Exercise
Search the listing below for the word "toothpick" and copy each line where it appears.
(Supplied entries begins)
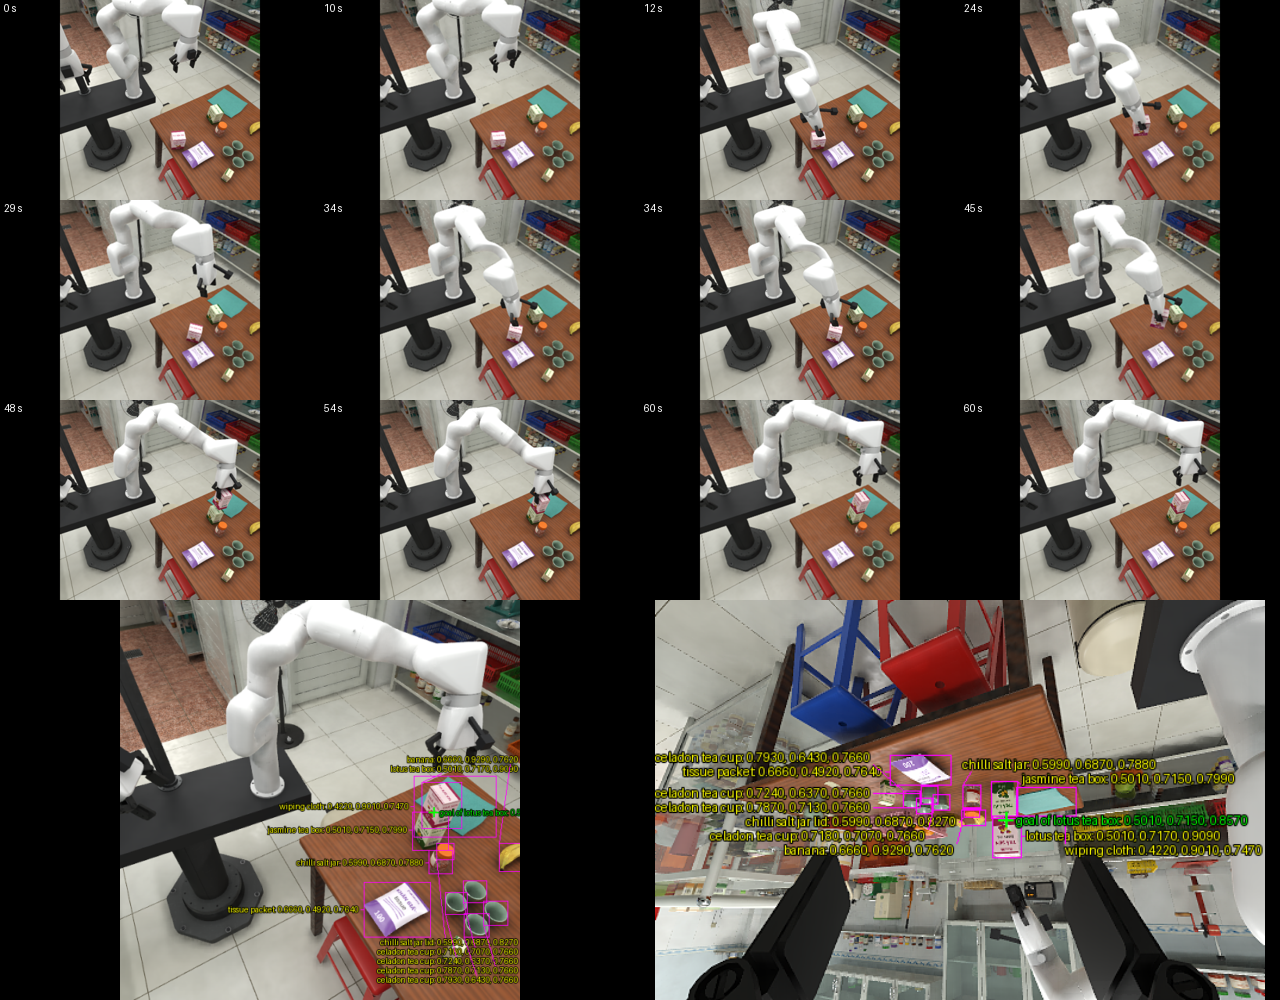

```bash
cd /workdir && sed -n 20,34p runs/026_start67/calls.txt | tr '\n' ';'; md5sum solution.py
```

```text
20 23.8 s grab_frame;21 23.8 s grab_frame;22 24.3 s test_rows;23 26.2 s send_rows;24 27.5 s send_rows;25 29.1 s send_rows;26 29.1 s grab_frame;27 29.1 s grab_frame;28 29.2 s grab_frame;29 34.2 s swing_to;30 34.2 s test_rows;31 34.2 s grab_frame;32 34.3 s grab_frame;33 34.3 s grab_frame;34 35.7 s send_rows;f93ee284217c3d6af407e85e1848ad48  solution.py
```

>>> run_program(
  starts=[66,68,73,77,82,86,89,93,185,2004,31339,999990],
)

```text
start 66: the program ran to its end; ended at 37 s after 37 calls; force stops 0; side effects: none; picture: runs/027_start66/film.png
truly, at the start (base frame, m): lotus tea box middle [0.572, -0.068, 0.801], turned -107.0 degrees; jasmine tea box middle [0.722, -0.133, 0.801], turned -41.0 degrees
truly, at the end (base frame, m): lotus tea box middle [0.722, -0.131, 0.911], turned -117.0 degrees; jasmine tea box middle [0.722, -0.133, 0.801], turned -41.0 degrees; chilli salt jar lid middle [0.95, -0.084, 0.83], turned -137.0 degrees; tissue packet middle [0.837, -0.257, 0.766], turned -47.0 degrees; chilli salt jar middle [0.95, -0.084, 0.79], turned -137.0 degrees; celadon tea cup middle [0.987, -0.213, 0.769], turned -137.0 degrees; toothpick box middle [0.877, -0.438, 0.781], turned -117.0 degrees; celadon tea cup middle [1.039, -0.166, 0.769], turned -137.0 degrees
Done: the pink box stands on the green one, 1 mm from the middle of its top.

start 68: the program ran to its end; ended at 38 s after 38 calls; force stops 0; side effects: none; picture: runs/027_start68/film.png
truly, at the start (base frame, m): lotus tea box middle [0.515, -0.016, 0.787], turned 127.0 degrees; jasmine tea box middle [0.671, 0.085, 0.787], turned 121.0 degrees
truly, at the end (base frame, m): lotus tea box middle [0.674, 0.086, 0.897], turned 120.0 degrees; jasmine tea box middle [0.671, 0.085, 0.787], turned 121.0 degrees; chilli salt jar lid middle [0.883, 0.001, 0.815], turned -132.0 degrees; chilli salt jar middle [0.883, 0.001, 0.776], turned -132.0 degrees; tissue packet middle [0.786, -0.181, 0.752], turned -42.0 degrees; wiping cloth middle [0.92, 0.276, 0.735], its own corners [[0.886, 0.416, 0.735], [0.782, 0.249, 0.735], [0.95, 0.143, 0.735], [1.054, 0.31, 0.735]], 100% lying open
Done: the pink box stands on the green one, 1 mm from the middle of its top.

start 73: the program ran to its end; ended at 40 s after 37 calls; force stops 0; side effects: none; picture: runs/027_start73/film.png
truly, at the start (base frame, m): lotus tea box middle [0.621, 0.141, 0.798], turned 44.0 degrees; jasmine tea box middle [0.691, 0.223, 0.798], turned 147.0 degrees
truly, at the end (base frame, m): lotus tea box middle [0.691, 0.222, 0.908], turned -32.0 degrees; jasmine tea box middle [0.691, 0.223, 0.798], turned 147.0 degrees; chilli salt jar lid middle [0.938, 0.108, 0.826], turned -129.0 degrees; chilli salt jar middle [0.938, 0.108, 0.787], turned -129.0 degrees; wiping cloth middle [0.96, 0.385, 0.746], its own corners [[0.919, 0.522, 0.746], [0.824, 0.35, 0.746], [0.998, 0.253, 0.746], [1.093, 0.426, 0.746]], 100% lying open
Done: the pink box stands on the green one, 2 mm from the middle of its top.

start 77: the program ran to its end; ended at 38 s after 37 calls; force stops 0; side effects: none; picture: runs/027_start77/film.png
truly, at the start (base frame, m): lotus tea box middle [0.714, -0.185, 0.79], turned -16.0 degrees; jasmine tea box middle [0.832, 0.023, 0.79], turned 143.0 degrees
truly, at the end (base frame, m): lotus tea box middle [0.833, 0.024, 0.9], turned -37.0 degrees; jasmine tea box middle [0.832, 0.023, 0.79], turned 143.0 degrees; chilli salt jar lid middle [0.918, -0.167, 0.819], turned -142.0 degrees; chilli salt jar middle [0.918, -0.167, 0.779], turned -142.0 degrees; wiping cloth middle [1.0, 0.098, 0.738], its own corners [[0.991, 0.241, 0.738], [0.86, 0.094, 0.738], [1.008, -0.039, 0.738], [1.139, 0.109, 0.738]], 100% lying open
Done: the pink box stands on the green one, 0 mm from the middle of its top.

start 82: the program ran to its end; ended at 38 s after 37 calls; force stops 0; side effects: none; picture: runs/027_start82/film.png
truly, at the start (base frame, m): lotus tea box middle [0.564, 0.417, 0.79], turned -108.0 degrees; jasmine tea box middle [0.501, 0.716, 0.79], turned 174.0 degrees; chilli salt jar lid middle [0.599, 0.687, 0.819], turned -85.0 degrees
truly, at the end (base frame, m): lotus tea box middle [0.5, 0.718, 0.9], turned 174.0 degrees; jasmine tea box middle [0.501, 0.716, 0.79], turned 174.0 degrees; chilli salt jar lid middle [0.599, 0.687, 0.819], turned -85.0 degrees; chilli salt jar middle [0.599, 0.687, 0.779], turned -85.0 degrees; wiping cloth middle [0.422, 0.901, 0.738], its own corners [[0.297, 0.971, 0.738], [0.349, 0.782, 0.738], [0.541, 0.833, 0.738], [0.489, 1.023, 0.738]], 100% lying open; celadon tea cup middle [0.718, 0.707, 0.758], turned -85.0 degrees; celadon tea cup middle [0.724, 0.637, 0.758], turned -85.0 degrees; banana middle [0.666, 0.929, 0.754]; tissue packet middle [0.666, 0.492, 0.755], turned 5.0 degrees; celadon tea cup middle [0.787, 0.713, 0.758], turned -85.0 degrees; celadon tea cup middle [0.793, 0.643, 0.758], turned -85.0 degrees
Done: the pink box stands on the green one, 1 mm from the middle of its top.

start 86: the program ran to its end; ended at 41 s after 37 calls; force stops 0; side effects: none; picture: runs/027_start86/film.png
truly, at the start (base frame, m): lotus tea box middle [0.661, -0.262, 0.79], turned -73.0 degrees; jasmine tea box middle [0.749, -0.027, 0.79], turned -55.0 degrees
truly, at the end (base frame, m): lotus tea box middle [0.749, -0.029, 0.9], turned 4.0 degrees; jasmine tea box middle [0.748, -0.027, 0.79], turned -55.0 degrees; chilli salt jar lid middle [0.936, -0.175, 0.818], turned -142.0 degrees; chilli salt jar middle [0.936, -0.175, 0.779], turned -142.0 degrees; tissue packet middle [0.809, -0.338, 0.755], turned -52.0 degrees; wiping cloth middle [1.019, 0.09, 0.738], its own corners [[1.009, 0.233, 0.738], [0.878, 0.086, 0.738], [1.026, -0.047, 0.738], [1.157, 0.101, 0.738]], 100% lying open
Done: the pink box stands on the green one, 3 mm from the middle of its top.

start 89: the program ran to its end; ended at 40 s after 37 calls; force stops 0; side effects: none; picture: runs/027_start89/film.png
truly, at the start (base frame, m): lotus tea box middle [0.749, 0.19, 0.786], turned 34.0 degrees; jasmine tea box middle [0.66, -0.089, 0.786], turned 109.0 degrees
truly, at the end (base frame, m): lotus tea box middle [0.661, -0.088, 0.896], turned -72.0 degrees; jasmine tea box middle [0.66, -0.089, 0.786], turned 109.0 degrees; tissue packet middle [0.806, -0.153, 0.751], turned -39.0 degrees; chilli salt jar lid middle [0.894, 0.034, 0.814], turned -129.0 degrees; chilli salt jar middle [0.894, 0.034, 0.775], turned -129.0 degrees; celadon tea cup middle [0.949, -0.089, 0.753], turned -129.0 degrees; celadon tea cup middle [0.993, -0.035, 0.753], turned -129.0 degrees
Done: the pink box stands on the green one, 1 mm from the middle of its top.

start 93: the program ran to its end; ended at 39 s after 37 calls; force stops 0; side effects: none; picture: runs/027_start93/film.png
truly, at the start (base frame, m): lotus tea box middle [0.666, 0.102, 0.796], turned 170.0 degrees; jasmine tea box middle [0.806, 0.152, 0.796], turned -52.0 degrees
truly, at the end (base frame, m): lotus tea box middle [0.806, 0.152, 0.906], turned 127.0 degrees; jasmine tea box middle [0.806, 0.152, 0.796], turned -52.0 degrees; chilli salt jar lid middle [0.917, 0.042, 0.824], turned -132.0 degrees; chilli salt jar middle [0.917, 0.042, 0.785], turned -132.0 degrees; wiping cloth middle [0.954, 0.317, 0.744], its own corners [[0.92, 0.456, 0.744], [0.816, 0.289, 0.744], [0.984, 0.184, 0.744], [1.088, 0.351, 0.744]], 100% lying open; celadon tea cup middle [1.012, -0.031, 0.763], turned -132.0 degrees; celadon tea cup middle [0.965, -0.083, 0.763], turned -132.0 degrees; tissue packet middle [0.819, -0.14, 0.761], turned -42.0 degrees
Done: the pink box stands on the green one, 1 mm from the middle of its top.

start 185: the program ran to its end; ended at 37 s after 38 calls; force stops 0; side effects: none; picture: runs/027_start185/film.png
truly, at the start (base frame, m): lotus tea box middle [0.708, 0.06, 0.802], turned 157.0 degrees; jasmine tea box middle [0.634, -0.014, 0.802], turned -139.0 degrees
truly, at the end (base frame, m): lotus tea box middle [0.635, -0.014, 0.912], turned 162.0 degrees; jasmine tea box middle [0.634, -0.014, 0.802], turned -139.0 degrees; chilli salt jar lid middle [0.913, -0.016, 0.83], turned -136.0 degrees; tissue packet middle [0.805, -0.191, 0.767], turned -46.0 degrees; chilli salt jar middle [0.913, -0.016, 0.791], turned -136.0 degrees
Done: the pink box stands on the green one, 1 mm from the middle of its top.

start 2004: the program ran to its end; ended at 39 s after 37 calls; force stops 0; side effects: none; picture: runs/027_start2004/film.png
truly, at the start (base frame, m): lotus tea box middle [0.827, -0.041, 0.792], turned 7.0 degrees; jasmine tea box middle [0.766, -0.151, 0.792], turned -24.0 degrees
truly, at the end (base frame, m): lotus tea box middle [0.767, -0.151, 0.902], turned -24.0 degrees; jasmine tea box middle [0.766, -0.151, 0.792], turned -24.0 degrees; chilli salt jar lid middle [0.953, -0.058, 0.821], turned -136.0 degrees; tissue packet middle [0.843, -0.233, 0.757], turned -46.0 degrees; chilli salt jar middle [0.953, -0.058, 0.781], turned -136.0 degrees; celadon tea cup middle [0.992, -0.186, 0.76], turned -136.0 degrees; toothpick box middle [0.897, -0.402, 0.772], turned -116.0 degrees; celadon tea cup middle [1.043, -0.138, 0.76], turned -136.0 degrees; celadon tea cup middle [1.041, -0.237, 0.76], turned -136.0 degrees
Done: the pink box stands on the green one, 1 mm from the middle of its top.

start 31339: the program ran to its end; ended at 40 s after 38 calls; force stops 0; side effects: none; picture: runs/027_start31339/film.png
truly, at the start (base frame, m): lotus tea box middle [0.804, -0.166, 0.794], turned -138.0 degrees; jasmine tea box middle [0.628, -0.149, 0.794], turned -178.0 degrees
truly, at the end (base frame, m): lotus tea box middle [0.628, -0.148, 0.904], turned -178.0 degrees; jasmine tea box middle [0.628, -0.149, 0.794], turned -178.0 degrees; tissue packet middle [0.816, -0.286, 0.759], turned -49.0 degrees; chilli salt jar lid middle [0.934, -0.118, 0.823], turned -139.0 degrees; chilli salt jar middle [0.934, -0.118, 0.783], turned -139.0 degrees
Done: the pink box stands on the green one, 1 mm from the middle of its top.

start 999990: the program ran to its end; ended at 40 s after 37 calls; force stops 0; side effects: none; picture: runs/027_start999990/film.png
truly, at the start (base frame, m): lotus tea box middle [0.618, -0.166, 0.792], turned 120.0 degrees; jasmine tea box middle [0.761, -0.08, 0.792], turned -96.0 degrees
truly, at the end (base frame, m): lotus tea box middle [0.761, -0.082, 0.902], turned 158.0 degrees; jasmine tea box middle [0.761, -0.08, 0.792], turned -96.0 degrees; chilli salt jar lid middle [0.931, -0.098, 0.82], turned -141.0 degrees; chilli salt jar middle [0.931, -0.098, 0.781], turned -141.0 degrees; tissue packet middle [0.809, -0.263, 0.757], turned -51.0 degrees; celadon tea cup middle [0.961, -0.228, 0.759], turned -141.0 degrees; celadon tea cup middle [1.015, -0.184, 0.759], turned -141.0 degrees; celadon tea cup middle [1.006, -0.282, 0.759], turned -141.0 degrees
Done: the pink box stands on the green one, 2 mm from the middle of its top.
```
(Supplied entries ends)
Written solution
truly, at the end (base frame, m): lotus tea box middle [0.722, -0.131, 0.911], turned -117.0 degrees; jasmine tea box middle [0.722, -0.133, 0.801], turned -41.0 degrees; chilli salt jar lid middle [0.95, -0.084, 0.83], turned -137.0 degrees; tissue packet middle [0.837, -0.257, 0.766], turned -47.0 degrees; chilli salt jar middle [0.95, -0.084, 0.79], turned -137.0 degrees; celadon tea cup middle [0.987, -0.213, 0.769], turned -137.0 degrees; toothpick box middle [0.877, -0.438, 0.781], turned -117.0 degrees; celadon tea cup middle [1.039, -0.166, 0.769], turned -137.0 degrees
truly, at the end (base frame, m): lotus tea box middle [0.767, -0.151, 0.902], turned -24.0 degrees; jasmine tea box middle [0.766, -0.151, 0.792], turned -24.0 degrees; chilli salt jar lid middle [0.953, -0.058, 0.821], turned -136.0 degrees; tissue packet middle [0.843, -0.233, 0.757], turned -46.0 degrees; chilli salt jar middle [0.953, -0.058, 0.781], turned -136.0 degrees; celadon tea cup middle [0.992, -0.186, 0.76], turned -136.0 degrees; toothpick box middle [0.897, -0.402, 0.772], turned -116.0 degrees; celadon tea cup middle [1.043, -0.138, 0.76], turned -136.0 degrees; celadon tea cup middle [1.041, -0.237, 0.76], turned -136.0 degrees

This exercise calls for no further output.